Gluten free flour is flour made of something other than wheat. Gluten-free flours we offer include acorn, buckwheat, corn, garbanzo bean, oat, potato, rice, tapioca and more. We also offer flours made with organic wheat, whole wheat, malted wheats, hard wheat, soft wheat, pastry wheat and more from the finest artisan mills in the world. If you’re not sure what flour to use for a dish or meal, give us a call!

Grain

Grains are actually seeds, with or without their outer hulls, harvested to eat or to use as ingredients in other dishes. As with flours, most mass-produced grains are refined, and the bran and the germ are removed from the grain kernel, leaving just sugar and starch. In addition to the refining process, today’s mass-produced grains have been bred to be transported and stored, and as a result, miss not just nutrition but also the flavor of the original ancient grains.
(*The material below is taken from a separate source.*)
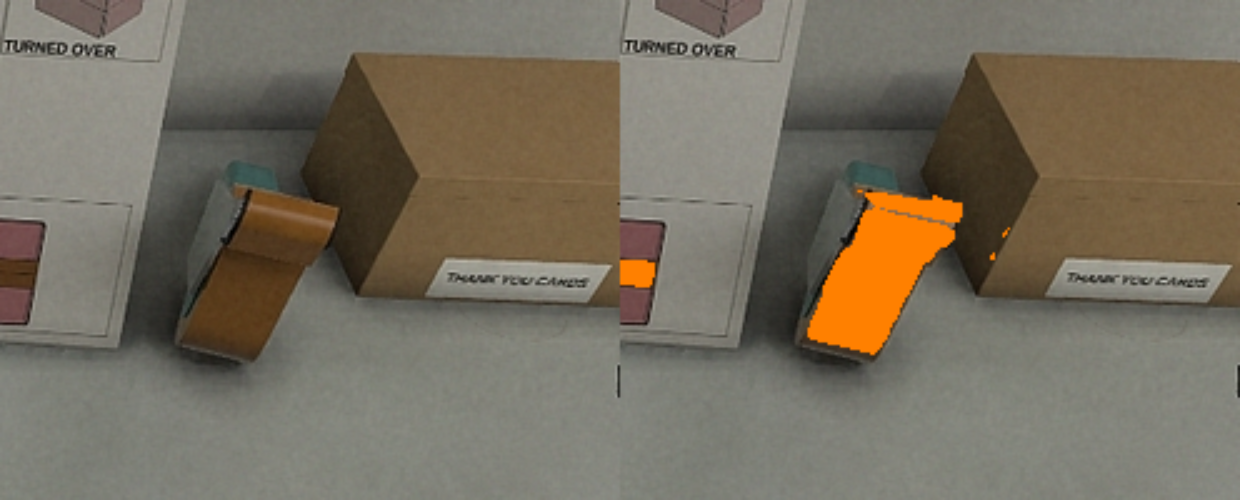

Fortunately, artisan grains are making a comeback as diners crave authentic products and flavors. We carry brands like Anson Mills, which has recovered the Native American strains of corn and offers extremely flavorful cornmeal, grits and oats.  We supply Italian Farro from Rustichella, whole and a finely cracked Farro Couscous.  Also, we carry organic Spelt, Farro, Kamut and Purple Prairie Barley from organic farmers in Montana under the Timeless label.